Os resultados dessa etapa confirmaram a relação entre as duas regiões do cérebro: o produto usado como marcador celular (dextran biotin), previamente injetado no córtex pré-límbico, foi identificado também no CA1 do hipocampo. Verificaram também que, em presença da dor neuropática, houve aumento da expressão da proteína c-Fos (aparece após intensa ativação neuronal) e do número de astrócitos (se comunicam diretamente com os neurônios, reportando alterações do ambiente cerebral) nas duas regiões (CA1 e CPFM), acompanhada de redução da quantidade de neuroblastos (células que dão origem a novos neurônios) na CA1. Os animais também apresentaram “comportamentos crescentes do tipo depressivo com o comprometimento da memória”, acrescenta o pesquisador.
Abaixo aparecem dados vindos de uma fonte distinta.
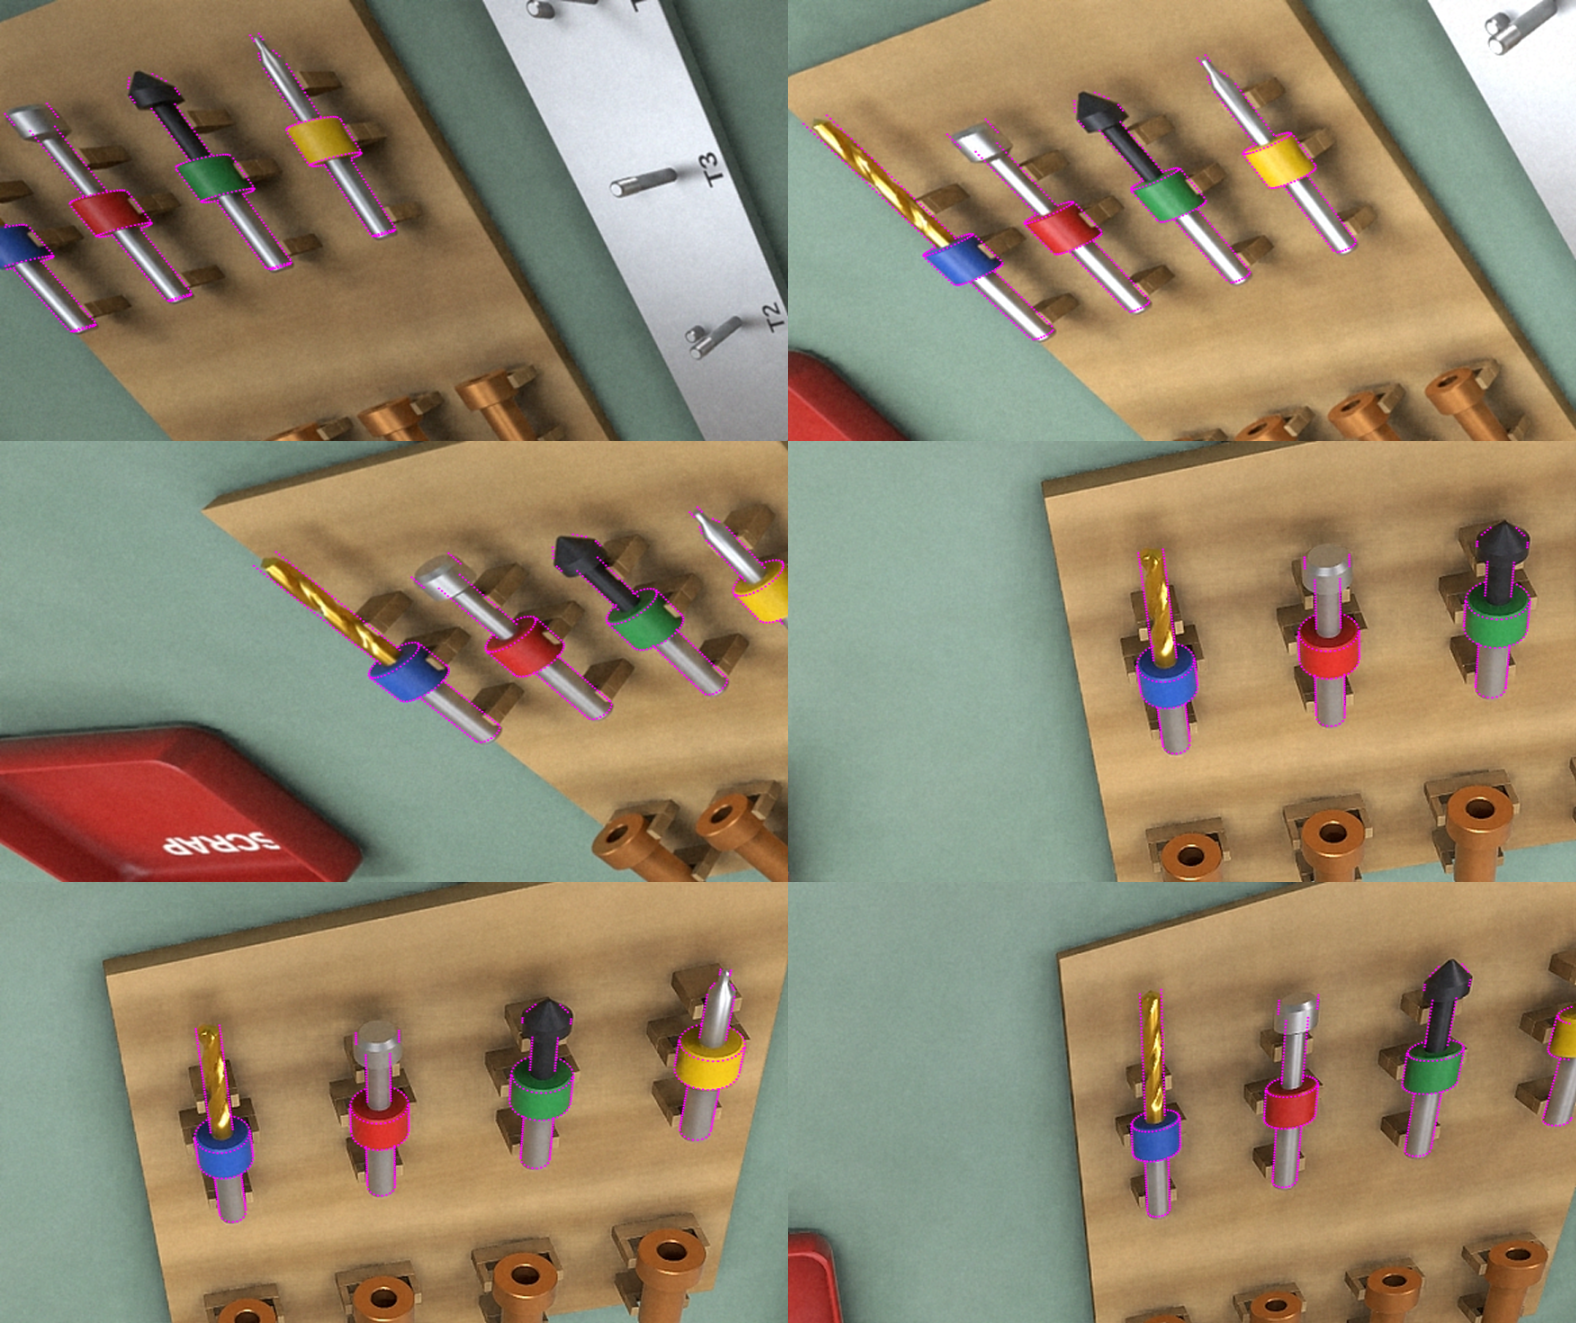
Ao comentar esses achados, de Freitas ensina que os astrócitos respondem a alterações, seja por lesão do sistema nervoso central, de um nervo periférico ou alguma condição pré-existente, o que pode “acarretar em aumento de substâncias pró-inflamatórias, por exemplo, prejudicando a comunicação com os neurônios”; alterações que, a longo prazo, contribuem para a cronificação da dor. Enquanto isso, o aumento da proteína c-Fos evidencia que essas áreas “estão superativadas, mesmo após 20 dias pós lesão do nervo ciático”. Já a redução de neuroblastos indica comprometimento da neurogênese adulta (nascimento, amadurecimento e integração de novos neurônios no cérebro), importante para o funcionamento adequado do sistema nervoso.
De Freitas conta que seu laboratório tem particular interesse pela região do córtex pré-frontal medial e já demonstrou em outros trabalhos que a ativação dessa área está “associada a amplificação e cronificação da dor, sendo também uma região que se comunica com outras áreas do sistema límbico das emoções, e assim, provocam as comorbidades já citadas”, acrescenta.
Após o tratamento dos animais com CBD em diferente dosagens, injetadas no CA1 do hipocampo, os pesquisadores verificaram que a concentração de 60 nmol de CBD foi capaz de diminuir as sensações de dor ao toque e ao frio e atenuar os comportamentos associados à depressão, com melhora do desempenho da memória.
Para Ana Carolina Medeiros e Priscila Medeiros, pesquisadoras da FMRP e integrantes da equipe de pesquisa, possivelmente o canabidiol utiliza a via de conexão CA1 do hipocampo com a área pré-límbica do córtex pré-frontal, induzindo neuroplasticidade. Os efeitos do CBD no CA1 dependem da ativação do córtex pré-límbico e recrutamento de receptores de serotonina (neurotransmissor relacionado à sensação de bem-estar) e de endocanabinoides (neurotransmissores receptores de canabinoides).
Essas alterações incluem ainda a reversão dos padrões da proteína c-Fos e do número de astrócitos, observada após uma única aplicação de CBD na CA1, e se traduzem numa melhor “funcionalidade da atividade celular e neuromolecular” nas regiões estudadas.
Com os resultados, a equipe de pesquisa afirma que o CBD representa “uma perspectiva terapêutica promissora no tratamento farmacológico da dor neuropática crônica e comorbidades associadas, como a depressão e comprometimento da memória”.
O estudo foi conduzido por pesquisadores da FMRP e da Escola de Enfermagem de Ribeirão Preto (EERP), ambas da USP, em conjunto com a Universidade da Campânia “Luigi Vanvitelli”, Itália.